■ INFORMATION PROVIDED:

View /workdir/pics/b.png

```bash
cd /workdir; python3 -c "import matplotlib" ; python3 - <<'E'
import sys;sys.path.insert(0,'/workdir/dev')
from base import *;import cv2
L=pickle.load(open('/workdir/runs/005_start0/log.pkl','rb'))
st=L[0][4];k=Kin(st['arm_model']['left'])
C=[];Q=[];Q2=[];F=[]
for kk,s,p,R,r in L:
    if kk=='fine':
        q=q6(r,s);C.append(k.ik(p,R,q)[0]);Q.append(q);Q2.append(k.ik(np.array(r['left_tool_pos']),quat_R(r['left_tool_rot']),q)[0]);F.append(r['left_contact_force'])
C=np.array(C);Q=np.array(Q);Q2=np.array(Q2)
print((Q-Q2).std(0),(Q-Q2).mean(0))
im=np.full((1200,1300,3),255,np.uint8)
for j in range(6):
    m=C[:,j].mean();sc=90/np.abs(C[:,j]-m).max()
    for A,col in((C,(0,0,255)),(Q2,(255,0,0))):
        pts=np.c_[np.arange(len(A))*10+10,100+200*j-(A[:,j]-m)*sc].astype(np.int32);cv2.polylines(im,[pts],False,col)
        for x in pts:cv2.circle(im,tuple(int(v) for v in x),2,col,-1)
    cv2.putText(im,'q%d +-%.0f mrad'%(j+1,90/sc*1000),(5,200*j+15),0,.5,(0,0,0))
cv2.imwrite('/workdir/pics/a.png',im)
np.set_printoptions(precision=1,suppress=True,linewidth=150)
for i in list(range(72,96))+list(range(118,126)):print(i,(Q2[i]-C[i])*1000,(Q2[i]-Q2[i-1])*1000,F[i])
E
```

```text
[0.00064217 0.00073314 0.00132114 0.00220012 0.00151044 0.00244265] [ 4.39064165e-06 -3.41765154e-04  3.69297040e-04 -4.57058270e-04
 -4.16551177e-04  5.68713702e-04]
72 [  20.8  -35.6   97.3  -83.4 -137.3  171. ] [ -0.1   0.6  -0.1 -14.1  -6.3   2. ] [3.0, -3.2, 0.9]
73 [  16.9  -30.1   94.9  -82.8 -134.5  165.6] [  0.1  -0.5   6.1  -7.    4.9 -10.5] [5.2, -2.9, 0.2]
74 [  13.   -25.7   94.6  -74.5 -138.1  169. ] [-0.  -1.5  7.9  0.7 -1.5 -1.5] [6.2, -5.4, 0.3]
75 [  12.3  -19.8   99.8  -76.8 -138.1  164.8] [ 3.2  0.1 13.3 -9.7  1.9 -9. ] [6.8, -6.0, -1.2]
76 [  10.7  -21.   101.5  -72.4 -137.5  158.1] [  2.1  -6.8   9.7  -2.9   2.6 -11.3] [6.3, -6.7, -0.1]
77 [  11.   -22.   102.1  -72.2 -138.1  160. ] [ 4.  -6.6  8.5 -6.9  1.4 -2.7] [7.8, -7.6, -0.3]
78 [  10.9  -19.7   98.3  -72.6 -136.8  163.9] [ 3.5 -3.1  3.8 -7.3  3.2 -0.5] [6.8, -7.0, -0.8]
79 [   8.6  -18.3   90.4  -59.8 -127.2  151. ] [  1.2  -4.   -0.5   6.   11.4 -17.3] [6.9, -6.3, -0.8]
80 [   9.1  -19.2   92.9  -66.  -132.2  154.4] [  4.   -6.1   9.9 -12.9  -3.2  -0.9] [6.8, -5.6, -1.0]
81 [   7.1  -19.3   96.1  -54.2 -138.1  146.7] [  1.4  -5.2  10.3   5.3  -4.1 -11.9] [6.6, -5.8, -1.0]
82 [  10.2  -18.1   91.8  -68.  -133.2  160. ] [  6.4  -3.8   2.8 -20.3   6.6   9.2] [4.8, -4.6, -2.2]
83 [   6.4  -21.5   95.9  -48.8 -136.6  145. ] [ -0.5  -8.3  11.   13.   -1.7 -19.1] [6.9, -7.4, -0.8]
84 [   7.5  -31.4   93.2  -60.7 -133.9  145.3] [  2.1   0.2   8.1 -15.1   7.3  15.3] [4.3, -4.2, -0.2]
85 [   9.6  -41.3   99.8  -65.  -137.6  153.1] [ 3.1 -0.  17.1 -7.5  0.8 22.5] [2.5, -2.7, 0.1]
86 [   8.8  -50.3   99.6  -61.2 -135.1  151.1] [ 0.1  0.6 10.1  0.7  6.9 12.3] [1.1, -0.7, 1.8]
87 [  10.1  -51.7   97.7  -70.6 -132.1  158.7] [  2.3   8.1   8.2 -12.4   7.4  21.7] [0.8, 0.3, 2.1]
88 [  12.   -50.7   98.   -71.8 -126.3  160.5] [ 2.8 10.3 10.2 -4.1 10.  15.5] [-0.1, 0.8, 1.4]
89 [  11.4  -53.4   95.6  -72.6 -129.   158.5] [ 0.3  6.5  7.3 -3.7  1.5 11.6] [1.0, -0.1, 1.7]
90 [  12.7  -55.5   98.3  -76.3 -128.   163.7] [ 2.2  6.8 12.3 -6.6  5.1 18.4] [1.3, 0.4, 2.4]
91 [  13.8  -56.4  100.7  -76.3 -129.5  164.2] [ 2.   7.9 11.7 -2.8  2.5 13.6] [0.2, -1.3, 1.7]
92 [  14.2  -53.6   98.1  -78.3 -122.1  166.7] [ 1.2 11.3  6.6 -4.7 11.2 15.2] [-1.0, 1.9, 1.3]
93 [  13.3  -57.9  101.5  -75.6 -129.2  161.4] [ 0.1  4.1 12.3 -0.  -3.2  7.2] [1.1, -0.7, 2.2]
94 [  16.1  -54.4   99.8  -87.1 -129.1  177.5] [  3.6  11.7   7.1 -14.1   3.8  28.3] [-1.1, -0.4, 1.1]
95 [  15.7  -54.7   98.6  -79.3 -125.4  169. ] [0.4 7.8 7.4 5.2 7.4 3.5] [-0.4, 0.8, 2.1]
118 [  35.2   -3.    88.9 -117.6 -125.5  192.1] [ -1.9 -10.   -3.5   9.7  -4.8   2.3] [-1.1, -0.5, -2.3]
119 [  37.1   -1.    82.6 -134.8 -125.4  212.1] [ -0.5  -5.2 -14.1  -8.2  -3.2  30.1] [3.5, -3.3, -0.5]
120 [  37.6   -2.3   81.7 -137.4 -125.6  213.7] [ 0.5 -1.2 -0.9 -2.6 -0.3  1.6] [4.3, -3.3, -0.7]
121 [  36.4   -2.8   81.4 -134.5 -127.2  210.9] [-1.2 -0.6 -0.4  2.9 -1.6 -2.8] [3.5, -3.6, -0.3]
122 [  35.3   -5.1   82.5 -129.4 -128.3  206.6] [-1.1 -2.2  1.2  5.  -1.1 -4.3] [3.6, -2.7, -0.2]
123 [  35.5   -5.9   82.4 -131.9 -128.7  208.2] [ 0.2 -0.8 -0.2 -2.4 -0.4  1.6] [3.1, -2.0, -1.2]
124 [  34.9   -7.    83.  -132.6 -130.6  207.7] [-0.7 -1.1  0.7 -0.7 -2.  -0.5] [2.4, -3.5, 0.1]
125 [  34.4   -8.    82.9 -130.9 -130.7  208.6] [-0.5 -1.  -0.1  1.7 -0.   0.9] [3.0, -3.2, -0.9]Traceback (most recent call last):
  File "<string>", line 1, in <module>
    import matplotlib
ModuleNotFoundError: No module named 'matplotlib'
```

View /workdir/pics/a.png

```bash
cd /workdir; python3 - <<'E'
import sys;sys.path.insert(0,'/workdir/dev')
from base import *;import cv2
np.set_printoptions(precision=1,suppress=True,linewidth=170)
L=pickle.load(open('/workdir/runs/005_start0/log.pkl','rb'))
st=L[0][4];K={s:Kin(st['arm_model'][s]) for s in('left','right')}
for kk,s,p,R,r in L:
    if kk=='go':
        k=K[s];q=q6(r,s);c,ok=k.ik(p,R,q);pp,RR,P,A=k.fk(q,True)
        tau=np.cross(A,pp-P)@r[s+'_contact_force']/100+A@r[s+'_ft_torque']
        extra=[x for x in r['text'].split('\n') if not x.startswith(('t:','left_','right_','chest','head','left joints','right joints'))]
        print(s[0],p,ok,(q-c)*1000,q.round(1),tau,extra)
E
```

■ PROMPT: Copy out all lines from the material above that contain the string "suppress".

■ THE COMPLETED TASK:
np.set_printoptions(precision=1,suppress=True,linewidth=150)
np.set_printoptions(precision=1,suppress=True,linewidth=170)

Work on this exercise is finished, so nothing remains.